VİTOR’un YENİ HALLERİ
Teknik adamlar liderlik vasıfları sebebiyle egoları yüksek karakterler oluyorlar genellikle. Elbette hepsi değil. Aslında Vitor'u bu kategoriye dahil edebiliriz. Onun için egosuz veya egosu düşük bir profil diyebiliriz. Gel gelelim elbette onun da bir eksikliği var gözler önüne serdiği, inatçılığı. Ama bu inatçılık öyle böyle değil doğrusu dediğim dedik, çaldığım düdük düstürunda adeta. İlla da üçlü defans, illa da tek forvet!
Ancak Kasımpaşa karşılaşmasında takımı çift forvet görmek bir çok Fenerbahçe'li gibi beni de şaşırttı elbette. Berisha ile Serdar Dursun'un aynı anda sahada olması, Vitor'un aşırı ve gereksiz inatçılık huyunu törpülemeye başladığına bir işaretdi sanki. Şöyle geçtiğimiz maçları düşündüğümüzde; geriye düşülen mücadelelerde de çift forvet oynatsaydı , dörtlü savunma anlayışını da planları arasına alsaydı diye düşünmeden edemiyor insan.

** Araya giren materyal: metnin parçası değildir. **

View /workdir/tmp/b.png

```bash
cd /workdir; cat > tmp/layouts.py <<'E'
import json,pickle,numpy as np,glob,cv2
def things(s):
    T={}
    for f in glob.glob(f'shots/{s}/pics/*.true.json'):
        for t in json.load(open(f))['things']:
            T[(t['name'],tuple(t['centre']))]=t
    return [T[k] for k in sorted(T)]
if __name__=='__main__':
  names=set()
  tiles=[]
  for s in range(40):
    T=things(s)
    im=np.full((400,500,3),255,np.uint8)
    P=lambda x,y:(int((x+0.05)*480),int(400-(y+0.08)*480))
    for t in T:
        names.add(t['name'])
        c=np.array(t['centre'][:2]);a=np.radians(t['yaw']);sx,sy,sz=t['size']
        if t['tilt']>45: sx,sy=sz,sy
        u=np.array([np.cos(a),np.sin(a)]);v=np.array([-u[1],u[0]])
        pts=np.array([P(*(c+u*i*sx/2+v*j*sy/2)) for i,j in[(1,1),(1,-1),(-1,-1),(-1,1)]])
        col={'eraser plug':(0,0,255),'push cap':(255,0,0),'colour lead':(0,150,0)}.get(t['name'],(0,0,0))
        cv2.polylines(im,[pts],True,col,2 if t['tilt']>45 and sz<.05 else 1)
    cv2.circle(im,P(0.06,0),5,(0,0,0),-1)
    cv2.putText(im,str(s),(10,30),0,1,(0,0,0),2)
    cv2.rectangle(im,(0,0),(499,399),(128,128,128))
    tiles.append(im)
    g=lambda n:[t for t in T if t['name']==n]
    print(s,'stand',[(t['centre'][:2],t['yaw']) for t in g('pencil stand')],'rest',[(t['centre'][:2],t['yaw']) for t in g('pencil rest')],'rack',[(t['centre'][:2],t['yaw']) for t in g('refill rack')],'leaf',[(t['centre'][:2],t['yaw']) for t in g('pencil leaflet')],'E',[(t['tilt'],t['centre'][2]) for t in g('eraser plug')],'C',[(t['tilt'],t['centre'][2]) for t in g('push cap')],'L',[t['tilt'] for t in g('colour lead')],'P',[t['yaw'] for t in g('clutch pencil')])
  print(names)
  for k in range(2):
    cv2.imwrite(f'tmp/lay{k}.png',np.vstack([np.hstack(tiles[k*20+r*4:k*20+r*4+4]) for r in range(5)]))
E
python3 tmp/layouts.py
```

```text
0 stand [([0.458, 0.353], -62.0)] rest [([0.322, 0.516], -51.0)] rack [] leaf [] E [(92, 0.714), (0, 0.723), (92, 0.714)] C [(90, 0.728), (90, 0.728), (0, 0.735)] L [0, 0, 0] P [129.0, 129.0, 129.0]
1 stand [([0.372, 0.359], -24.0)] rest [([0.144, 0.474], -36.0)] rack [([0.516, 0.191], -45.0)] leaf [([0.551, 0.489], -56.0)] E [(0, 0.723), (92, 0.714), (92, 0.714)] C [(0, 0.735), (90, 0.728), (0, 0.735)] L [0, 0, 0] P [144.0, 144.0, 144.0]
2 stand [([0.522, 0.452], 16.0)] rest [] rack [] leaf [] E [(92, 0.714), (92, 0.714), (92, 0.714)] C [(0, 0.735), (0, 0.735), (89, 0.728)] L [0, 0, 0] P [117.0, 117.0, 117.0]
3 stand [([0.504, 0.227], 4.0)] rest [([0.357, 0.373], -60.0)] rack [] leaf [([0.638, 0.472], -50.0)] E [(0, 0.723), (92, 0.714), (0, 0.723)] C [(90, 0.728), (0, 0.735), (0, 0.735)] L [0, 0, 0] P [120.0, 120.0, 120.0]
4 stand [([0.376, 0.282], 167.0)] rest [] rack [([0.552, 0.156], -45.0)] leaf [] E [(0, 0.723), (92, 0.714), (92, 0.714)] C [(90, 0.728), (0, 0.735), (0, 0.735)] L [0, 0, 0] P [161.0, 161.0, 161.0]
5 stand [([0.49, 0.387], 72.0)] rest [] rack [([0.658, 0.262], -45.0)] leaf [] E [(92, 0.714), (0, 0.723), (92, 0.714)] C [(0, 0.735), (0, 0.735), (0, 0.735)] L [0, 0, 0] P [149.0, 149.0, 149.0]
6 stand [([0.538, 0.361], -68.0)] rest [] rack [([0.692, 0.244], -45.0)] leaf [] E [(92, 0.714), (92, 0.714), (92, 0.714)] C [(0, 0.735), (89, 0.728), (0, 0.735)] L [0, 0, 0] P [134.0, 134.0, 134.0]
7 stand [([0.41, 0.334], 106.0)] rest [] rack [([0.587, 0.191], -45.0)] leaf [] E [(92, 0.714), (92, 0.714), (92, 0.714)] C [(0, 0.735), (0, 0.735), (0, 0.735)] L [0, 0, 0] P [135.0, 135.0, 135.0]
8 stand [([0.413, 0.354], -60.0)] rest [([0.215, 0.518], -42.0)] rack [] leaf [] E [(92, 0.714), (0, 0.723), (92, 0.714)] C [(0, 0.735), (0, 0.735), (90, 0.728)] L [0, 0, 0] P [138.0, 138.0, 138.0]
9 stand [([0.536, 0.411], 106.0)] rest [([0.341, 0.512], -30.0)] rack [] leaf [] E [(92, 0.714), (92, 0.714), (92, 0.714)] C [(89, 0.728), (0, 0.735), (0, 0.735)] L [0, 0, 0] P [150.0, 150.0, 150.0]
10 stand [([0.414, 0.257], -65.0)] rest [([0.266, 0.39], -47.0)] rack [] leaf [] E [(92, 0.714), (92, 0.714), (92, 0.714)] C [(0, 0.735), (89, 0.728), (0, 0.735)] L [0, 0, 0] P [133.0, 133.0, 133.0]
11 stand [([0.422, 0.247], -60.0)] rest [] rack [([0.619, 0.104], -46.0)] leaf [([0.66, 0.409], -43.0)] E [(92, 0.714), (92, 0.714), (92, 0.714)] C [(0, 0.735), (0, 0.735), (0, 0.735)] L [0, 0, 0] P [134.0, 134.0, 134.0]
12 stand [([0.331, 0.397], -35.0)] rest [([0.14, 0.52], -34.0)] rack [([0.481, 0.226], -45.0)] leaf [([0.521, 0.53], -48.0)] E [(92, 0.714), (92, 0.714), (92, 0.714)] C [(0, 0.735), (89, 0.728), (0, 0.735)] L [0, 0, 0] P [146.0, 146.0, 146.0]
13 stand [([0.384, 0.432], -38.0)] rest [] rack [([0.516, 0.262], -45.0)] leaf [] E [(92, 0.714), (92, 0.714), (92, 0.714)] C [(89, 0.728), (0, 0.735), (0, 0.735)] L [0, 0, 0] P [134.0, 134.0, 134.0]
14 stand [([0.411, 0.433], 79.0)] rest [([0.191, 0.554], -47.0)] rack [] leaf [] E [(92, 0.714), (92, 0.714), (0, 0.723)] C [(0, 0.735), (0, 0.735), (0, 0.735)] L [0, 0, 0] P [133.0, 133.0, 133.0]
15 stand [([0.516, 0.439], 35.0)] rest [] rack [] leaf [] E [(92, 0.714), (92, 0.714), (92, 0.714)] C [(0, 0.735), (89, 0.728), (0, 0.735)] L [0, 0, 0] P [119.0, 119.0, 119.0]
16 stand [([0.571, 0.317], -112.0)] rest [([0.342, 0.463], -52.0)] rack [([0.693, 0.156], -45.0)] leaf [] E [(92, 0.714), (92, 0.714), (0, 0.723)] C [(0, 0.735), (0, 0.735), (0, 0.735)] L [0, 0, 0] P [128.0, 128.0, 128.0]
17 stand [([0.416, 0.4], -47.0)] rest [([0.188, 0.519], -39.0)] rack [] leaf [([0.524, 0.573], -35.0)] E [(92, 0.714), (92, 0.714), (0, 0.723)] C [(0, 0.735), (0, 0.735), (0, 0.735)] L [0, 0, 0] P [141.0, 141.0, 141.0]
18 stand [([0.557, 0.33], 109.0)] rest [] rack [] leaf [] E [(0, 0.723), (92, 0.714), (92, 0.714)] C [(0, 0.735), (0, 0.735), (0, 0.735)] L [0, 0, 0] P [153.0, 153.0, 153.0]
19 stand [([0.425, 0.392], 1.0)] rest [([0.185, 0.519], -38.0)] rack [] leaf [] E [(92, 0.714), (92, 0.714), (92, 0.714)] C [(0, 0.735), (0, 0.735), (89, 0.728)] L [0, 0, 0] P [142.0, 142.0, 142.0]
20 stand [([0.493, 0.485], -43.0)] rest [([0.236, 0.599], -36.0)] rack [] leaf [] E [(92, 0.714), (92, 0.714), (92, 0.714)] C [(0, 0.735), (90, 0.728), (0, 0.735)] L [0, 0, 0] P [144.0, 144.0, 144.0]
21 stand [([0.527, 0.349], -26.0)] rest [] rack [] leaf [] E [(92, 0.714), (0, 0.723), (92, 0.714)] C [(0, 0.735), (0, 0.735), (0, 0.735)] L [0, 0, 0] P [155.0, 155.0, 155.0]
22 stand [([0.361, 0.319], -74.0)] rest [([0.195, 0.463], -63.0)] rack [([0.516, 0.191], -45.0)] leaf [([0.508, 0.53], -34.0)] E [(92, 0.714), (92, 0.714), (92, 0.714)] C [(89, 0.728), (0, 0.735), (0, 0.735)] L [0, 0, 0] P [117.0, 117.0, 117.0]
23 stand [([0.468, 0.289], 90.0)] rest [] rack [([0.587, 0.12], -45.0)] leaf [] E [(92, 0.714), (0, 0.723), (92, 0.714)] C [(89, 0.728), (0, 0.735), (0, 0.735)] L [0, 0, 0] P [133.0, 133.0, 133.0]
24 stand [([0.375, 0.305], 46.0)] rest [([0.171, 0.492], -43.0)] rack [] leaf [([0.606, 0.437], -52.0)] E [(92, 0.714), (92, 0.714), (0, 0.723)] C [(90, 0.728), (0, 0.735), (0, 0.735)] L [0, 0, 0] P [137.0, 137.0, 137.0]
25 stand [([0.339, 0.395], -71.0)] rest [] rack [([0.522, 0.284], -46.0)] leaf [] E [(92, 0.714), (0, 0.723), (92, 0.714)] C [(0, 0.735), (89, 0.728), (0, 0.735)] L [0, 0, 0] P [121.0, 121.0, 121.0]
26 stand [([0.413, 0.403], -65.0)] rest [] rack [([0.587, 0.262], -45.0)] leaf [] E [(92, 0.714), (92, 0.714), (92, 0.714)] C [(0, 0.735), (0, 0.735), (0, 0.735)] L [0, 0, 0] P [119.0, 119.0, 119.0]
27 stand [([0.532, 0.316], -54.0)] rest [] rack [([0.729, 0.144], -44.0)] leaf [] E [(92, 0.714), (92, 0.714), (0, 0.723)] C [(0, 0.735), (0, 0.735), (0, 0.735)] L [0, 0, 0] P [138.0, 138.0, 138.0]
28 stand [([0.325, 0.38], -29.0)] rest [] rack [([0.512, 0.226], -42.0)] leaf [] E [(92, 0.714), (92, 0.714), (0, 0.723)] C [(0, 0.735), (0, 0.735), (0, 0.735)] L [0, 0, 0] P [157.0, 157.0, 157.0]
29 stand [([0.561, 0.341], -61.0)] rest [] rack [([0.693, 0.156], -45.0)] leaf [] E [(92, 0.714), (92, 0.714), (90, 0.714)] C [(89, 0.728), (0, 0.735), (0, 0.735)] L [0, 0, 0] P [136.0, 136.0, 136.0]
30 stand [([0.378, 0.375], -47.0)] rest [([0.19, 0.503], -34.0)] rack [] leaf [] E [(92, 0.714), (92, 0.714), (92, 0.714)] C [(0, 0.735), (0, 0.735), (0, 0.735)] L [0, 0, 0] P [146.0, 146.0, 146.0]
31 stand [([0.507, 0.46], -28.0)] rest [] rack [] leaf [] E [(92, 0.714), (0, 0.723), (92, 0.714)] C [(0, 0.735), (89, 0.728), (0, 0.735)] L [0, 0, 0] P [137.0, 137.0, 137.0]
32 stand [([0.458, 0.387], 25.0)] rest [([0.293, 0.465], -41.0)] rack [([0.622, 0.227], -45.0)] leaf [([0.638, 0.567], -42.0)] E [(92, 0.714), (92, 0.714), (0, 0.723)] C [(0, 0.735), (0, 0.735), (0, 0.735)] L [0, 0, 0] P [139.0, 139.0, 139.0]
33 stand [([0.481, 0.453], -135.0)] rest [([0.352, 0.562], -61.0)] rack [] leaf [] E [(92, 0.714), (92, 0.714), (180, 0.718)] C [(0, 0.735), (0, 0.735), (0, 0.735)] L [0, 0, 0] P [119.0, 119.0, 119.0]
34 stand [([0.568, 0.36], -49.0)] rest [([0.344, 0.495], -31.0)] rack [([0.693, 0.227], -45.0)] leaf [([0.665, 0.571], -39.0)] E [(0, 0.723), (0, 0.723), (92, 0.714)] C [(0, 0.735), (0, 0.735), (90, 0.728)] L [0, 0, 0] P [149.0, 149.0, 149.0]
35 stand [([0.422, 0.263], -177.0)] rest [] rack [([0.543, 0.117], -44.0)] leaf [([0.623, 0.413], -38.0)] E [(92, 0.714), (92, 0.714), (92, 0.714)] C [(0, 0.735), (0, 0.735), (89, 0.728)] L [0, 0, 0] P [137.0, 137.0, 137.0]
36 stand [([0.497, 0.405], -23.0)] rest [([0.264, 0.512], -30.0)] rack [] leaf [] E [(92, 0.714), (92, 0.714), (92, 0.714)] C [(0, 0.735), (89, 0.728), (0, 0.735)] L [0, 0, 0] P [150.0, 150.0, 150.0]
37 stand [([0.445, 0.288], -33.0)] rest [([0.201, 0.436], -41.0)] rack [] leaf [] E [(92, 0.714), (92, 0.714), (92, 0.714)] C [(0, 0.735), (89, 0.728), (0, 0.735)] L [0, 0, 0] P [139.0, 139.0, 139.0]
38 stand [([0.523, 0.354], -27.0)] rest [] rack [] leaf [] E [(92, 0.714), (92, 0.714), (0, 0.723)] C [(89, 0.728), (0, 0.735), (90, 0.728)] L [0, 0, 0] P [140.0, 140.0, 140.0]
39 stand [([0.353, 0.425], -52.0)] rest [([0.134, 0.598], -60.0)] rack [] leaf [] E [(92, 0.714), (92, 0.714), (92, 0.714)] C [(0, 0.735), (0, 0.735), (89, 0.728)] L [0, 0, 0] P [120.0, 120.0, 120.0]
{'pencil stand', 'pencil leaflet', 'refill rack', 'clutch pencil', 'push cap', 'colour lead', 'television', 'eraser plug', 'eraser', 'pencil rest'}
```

Futbolda çok fazla klişeci, çok fazla konvansiyonel olamazsınız ve duygularınızı taktik uygulamaların da önüne koyamazsınız olaya profesyonel pencereden bakarsanız. Ancak Kasımpaşa karşılaşmasının özelinde de sahneye negatif anlamda Serdar Dursun çıktı ne yazıkki. Milli Takıma seçilmek onda bazı duyguları harekete geçirmemiş. Kendisinden istenileni belki de sadece psikolojik olarak yapabildi. Serdar, Berisha'nın gayretine ayak uyduramasa da, iki golcüyle rakip defansa yapılan baskı son dakika golüyle taçlandı ve Gustavo tecrübesine yakışan bir vuruşla takımının molaya rahat gitmesini sağladı. Peki Fenerbahçe bu devre iyi futbol oynadı mı? Kesinlikle hayır. İyi mücadele ettiler mi? Kesinlikle evet. Nazım dönene kadar Pereira’nın kanat bek pozisyonunda Ferdi, Osayi ve Muhammed üçlüsünü rotasyon şeklinde kullanacağı artık besbelli. Novak’la da destek verecek gerektiğinde Pazar günkü randevuda olduğu gibi.
BİR İLK: 18 DAKİKALIĞINA 4’lü DEFANS DENENDİ
İkinci yarıda oyunun ve pozisyonların ağırlığı Kasımpaşa’ya geçmişti. Artık günümüz futbolunda bir takımın oyun akarken iki farklı önde oynamasının fazlaca bir ehemmiyeti yoktu. Üstelik Kasımpaşa geçen hafta Konyaspor’a , ligin üçüncü haftasında da Galatasaray’a karşı iki farklı yenilgiden dönüp hayat bulmuşlardı. Neden aynı geri dönüşü Saracoğlu’nda yapmasınlardı?
Eğer Kasımpaşa’da Jörgensen’e eşlik edecek ayaklar olsaydı ya da Cihat hoca Danimarka’lıyı daha erken oyuna alsaydı, Fenerbahçe defansı daha fazla zorlanabilirdi. Fenerbahçe adına Valencia’nın 60’da kaçırdığı gol mutlak önem taşımaktaydı çünkü oyunun kırılma anıydı ev sahibi ekip adına.
Fenerbahçe bu sezon Vitor yönetiminde ilk defa oyun içersinde dörtlüye döndü. Bu teknik adam isteği miydi yoksa refleks olarak, soldan sağa, Serdar Aziz-Kim-Attila-Novak dörtlüsünün saha içi yerleşimi miydi bunu kestirmek zor. Mert Hakan’ın oyuna girişiyle başlayan bu süreç Osayi’nin oyuna dahil olmasıyla sona erdi ve sarı lacivertliler 5-3-2 gibi oynamaya başladılar skoru korumak adına.
Gecenin Notu: Eskiden hafif sakatlığı olan oyuncular sahaya iğneyle çıkarlardı. Avrupa’dan yıkılarak kendi lokal ligine geçen bir takımın yedek klübesindeki en değerli oyuncusu olan Mesut’un son anlarda bile dakika alamaması dikkat çekiciydi. Üstelik de ısındığı halde. Siz bir oyuncunuzu kenarda ısınması için yedek klübesinden çıkartıyorsanız, bu onun sakat olmadığını ortaya koyar siz sözle söylemeseniz bile. Mesut hazır olmalı, hoca da onu hazır olduğunda oynatmalı. Fenerbahçe’nin menfaatleri böyle davranmayı gerektirir.